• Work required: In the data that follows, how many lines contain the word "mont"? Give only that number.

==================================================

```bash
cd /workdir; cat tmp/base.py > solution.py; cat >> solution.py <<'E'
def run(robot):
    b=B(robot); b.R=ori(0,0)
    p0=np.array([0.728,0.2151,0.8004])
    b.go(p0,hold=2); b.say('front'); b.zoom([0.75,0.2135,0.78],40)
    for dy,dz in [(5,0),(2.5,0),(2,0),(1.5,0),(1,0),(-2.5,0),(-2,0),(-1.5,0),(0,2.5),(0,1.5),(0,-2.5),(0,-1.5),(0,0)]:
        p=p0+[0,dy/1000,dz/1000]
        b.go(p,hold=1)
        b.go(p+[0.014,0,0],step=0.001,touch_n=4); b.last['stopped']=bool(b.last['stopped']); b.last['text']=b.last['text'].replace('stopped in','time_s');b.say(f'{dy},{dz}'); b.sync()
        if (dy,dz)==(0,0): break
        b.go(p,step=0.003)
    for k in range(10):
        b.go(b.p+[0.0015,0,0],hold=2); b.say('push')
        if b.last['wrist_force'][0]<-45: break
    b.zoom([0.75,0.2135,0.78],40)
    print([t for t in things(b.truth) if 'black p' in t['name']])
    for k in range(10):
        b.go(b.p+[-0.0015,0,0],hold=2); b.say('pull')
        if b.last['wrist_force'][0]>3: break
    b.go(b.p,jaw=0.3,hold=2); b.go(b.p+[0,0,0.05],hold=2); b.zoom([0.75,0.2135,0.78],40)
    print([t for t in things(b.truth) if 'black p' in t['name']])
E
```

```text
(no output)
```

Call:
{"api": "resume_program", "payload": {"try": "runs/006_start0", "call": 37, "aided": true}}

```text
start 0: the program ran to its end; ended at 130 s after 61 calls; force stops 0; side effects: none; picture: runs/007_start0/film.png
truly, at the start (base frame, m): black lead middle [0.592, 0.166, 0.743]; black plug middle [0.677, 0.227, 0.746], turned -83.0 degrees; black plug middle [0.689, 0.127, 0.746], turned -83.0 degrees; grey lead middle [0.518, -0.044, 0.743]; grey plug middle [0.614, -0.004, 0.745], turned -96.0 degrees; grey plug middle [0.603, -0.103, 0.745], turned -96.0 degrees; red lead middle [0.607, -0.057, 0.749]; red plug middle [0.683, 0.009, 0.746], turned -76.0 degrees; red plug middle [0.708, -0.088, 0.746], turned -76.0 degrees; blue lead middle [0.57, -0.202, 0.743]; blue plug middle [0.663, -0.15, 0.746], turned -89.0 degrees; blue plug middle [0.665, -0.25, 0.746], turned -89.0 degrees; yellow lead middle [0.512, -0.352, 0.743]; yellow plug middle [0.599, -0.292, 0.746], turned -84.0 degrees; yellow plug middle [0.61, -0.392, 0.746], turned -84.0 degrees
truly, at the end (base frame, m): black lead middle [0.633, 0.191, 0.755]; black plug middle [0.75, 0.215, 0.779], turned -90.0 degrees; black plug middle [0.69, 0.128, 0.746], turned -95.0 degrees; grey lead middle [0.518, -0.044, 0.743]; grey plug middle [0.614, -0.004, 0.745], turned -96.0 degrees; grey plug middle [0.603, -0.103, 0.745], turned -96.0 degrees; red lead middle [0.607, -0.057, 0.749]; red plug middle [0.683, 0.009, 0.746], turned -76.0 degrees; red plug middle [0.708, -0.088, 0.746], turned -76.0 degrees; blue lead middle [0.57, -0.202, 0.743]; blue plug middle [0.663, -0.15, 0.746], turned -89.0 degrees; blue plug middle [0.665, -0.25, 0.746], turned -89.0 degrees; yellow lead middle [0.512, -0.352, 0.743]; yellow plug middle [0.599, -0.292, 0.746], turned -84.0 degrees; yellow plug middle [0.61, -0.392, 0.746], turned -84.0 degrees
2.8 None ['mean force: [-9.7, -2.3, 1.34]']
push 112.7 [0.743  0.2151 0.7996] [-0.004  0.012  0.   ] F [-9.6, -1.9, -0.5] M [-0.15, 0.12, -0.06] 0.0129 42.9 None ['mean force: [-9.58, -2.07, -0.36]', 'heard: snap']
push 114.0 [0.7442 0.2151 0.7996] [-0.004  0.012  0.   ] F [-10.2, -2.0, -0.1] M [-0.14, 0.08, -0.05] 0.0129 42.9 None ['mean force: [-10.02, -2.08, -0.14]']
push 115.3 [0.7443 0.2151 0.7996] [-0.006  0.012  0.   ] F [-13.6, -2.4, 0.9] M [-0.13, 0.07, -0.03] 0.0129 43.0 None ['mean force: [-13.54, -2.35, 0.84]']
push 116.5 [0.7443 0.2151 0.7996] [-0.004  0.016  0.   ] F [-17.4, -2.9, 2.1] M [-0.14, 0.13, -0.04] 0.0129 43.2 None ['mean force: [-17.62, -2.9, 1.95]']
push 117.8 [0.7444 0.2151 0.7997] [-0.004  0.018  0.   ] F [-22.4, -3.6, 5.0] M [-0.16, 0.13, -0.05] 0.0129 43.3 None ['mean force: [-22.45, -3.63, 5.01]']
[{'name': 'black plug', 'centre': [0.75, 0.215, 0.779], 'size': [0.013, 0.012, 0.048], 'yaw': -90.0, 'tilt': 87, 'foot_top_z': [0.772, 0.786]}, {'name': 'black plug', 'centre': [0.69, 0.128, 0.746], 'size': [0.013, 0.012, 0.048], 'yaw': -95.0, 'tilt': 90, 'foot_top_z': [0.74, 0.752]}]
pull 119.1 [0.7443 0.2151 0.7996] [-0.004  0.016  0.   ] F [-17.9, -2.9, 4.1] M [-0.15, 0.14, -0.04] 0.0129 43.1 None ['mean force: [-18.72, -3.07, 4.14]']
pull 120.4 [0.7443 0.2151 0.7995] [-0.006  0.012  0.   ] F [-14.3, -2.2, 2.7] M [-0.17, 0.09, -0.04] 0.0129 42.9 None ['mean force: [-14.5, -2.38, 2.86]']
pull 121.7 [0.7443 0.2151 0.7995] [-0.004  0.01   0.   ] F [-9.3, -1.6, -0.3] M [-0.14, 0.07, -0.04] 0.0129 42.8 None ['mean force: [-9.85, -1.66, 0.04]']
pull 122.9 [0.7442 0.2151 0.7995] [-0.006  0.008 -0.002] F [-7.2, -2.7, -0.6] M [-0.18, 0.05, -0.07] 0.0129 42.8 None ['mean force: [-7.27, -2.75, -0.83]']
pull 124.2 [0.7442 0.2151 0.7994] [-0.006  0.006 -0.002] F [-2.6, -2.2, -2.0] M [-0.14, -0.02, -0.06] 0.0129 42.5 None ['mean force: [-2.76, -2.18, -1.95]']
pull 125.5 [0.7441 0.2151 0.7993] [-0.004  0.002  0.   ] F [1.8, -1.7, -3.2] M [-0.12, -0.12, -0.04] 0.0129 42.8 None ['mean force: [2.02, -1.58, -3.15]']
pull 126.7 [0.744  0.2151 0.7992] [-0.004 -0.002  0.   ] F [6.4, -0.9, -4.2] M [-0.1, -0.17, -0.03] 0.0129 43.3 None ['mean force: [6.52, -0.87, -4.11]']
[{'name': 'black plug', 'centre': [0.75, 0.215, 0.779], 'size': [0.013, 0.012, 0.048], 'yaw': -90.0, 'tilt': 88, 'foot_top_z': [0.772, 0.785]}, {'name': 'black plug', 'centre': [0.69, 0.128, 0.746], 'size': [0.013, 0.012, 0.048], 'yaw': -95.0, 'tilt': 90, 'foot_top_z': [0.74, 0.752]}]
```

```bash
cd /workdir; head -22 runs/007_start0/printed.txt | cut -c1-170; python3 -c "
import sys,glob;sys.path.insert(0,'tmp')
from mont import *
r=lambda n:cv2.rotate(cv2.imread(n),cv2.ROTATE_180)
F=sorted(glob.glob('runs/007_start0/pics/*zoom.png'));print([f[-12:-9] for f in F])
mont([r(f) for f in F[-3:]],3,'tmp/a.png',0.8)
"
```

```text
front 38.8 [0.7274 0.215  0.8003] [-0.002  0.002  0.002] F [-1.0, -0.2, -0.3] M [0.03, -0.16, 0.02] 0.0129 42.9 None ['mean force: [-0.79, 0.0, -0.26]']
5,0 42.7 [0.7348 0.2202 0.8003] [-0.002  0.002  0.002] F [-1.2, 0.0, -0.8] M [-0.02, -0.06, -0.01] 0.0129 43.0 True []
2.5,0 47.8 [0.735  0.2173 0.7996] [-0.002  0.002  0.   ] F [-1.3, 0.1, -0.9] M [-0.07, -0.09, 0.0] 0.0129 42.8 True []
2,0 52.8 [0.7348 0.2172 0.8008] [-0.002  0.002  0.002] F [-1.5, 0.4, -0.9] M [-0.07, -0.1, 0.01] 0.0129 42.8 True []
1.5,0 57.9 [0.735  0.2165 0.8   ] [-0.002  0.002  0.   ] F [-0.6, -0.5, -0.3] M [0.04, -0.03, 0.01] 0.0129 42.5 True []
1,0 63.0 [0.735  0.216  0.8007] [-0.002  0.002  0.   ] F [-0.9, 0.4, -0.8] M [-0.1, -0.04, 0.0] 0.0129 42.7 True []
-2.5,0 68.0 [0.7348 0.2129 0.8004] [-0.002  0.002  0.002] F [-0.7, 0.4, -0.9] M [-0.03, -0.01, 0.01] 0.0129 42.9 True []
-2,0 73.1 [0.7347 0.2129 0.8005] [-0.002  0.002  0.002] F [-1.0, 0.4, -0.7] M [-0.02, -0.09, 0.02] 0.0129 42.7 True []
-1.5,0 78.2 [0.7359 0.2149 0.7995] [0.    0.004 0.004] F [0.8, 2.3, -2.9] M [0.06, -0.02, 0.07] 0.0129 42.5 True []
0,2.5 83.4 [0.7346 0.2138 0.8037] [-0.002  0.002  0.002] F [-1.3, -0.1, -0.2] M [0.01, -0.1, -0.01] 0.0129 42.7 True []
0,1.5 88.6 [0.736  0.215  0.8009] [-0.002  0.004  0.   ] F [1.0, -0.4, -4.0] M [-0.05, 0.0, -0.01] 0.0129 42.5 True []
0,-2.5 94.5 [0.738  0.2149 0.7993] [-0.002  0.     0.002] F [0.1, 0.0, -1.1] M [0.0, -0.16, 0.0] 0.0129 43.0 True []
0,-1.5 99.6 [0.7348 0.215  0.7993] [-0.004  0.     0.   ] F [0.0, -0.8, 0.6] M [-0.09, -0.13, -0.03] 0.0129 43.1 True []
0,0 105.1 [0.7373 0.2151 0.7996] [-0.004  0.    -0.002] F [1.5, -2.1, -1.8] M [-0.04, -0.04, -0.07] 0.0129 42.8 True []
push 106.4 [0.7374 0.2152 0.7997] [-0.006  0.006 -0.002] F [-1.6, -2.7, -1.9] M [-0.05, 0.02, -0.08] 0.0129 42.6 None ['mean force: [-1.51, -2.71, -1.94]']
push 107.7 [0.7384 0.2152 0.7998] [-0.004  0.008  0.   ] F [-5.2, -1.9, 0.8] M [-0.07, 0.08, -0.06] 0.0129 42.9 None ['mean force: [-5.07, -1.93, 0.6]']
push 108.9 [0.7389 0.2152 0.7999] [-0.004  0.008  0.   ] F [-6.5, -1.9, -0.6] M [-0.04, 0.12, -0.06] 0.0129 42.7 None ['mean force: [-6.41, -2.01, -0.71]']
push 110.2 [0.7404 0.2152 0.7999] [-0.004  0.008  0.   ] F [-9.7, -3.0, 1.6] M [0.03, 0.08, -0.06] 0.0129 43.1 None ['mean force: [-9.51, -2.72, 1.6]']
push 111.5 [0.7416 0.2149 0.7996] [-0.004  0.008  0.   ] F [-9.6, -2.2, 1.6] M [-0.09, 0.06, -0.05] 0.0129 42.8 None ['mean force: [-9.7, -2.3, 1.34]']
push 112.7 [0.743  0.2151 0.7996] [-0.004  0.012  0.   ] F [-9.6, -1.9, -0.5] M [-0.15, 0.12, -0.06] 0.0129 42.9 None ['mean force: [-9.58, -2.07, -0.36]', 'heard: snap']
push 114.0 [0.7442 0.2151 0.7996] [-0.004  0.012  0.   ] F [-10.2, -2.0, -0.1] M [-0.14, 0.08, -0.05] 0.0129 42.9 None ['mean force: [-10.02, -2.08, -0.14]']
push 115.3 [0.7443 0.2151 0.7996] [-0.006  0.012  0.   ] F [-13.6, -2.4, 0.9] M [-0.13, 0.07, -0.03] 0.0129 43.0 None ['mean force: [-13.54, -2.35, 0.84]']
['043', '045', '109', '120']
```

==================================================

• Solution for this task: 2